There was also a duct tape flower to coordinate with the bride and groom, bubbles to blow at the end of the ceremony, and a cocktail monkey swizzle stick for their drinks. It was very important to us to have our guests be active participants in the whole event rather than just be witnesses.

wedding party playing processional on kazoos

Apparently our location (Gasworks Park) wasn't too original since we saw at least three other wedding parties milling around while we were there. We even delayed another wedding party who was approaching the same hilltop during our ceremony. We started off our married life by inadvertently cock-blocking someone else's. 🙂

Swarming the hill for improv ceremony

Our biggest challenge: The biggest challenge was trying to have an awesome party on a very tight budget. Almost all of the guests were coming from out-of-state, and we wanted to make their traveling worthwhile. We were able to accomplish this by being resourceful, prioritizing the things that were worth spending our resources on, and being crafty as all hell.

I work as a graphic designer and photo retoucher, so I handled invitations, place cards, made my own dress, and did the retouching and layout for our wedding album. My friend Valoree and her moms made our cake, bouquet, 50 duct tape flowers for the wedding favors, and duct tape flower centerpieces. They also helped make popcorn and prep all the snacks.

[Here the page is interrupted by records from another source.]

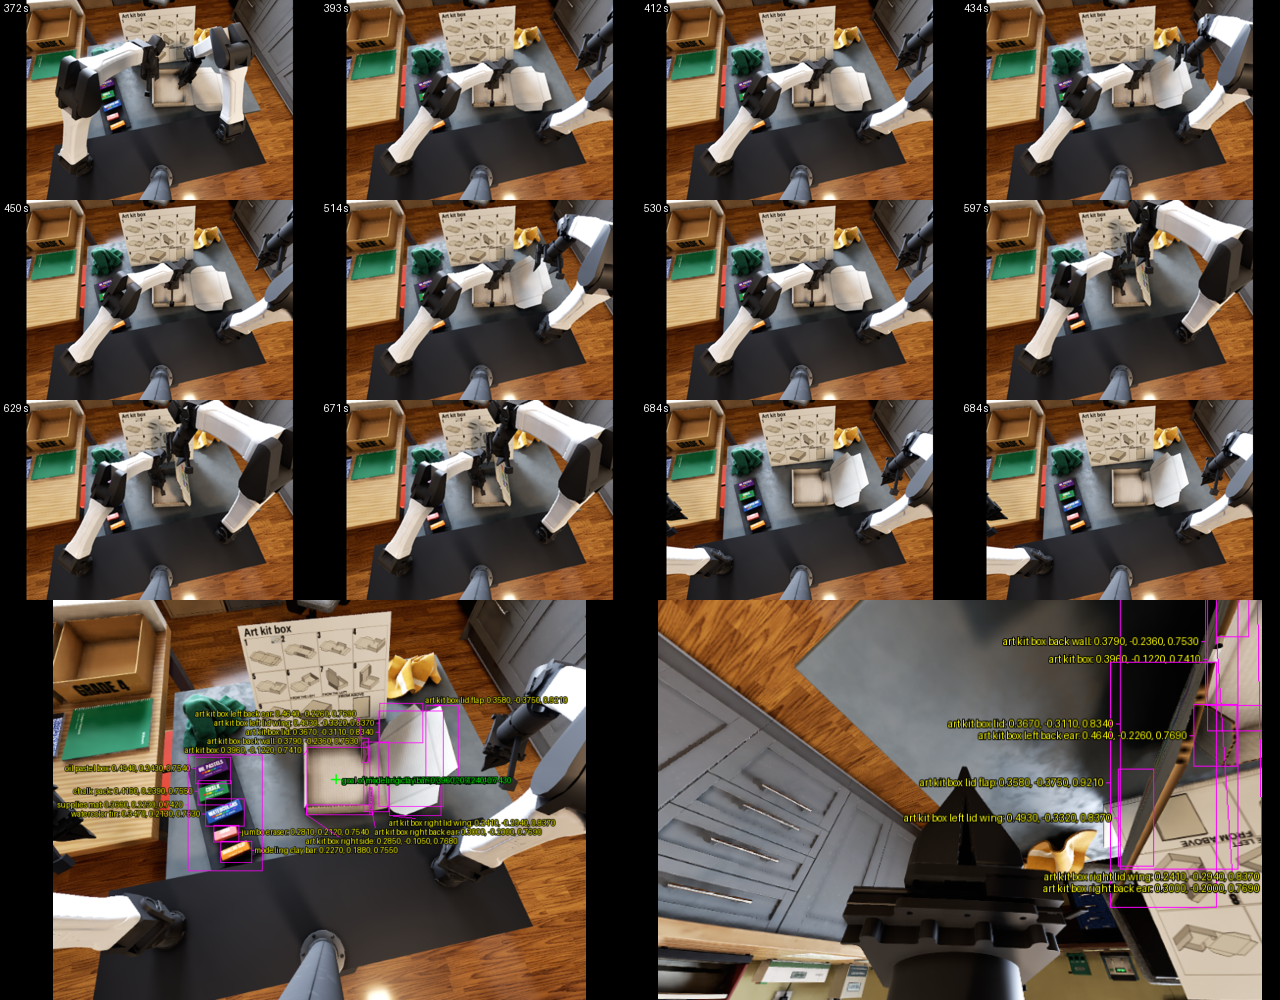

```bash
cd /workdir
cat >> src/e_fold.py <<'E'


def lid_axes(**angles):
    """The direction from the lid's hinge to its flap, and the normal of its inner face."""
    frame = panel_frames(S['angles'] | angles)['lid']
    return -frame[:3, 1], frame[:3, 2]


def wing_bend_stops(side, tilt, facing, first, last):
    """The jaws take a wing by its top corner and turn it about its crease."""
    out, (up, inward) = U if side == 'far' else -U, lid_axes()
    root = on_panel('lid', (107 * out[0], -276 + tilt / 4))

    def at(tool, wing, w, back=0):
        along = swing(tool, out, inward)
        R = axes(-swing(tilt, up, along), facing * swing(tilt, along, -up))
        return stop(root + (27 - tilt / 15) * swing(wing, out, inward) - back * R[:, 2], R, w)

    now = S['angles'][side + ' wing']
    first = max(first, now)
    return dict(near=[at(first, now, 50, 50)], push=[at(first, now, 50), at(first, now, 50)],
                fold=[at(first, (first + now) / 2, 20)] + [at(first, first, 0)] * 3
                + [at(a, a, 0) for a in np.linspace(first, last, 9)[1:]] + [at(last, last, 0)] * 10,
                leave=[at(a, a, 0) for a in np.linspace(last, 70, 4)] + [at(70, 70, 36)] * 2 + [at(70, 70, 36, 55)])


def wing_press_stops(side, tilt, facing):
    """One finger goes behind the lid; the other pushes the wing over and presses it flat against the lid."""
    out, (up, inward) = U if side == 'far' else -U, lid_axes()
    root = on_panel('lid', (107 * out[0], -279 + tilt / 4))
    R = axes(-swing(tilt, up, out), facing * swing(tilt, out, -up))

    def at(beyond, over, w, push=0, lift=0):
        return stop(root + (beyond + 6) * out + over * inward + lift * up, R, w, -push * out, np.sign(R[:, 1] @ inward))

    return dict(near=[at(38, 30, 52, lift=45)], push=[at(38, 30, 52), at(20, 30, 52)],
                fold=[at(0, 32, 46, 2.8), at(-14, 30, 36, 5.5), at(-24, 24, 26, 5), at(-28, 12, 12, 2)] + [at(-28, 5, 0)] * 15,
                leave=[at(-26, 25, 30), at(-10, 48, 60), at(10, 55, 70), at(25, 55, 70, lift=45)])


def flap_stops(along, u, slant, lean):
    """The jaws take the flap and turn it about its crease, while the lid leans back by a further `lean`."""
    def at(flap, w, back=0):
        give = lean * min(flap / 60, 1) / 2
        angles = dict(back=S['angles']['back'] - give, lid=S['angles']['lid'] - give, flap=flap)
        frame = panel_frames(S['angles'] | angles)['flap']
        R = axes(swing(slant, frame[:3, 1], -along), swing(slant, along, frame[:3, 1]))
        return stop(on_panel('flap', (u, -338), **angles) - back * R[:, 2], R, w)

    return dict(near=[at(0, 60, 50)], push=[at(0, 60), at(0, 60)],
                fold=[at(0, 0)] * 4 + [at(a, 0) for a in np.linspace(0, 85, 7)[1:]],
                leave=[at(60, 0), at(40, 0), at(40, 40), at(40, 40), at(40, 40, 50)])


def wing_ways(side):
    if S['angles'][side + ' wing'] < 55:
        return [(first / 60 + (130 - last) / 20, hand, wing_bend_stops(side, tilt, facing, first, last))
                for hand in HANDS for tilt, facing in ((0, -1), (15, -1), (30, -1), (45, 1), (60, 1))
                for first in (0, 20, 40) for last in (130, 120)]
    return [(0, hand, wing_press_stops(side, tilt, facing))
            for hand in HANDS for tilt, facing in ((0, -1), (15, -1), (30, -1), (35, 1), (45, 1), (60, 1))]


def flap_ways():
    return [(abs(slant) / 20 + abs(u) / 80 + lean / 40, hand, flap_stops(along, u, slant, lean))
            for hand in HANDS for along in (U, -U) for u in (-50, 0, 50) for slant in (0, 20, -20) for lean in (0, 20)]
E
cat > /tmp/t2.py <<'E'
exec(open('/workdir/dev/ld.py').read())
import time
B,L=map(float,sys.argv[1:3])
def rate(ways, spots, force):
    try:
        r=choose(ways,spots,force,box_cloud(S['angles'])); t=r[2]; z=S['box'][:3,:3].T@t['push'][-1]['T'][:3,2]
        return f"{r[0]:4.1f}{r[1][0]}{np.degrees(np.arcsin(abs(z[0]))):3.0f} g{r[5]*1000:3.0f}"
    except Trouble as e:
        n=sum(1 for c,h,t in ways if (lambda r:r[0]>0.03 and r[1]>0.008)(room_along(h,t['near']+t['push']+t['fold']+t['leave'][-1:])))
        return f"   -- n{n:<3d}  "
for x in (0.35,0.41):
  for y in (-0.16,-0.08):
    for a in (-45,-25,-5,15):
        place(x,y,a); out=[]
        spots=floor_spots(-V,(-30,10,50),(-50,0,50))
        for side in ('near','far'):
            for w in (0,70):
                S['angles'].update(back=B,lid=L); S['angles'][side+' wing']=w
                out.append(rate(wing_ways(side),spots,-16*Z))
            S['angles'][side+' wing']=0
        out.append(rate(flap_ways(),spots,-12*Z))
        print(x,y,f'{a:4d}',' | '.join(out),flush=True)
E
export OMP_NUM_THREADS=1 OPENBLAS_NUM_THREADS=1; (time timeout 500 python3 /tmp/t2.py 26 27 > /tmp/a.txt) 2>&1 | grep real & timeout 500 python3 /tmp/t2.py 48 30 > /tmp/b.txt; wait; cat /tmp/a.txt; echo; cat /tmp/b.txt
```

parasol, table marker & bouquet

We also happened to know many other entertainers, so we had performances from our guests Philemon Vanderbeck, creepy magician, and Spinergy Arts, spinning glow poi. Other friends brought video cameras, decorated, cleaned up, tended bar, and took turns DJing. It was definitely a group effort and with help from our friends we were able to have a pretty awesome wedding for less than the cost of most traditional wedding dresses.

mentalism by Philemon

Money was also a challenge for a lot of our guests. Even though it was a local wedding for us, we're both originally from out-of-state so it was a destination wedding for everyone else. This did help keep the guest list small but it also became cost-prohibitive for a lot of people we wish could have been there. If I had a few thousand more dollars to plan the wedding I would have spent it all on plane fare to bring these people out.

My favorite moment: After the ceremony, Kory, the photographer, and I drove to the reception in our '59 Ford that Kory had been restoring for a few months. It was nice to have a moment of quiet, driving through the city, and listening to love songs on AM radio.

best ring shot EVER

On the way there we stopped with our photographer to take pictures in front of Club Motor where we met performing in the same variety show.

outside Club Motor, where we first met

My funniest moment: Kory had been bragging for weeks about how he had his vows written and memorized while I hadn't started mine until days before. By the time I was done reading mine, he was so flabbergasted that he forgot his entirely and just started babbling.

During the reception, there was a “Paradise City” air guitar jam.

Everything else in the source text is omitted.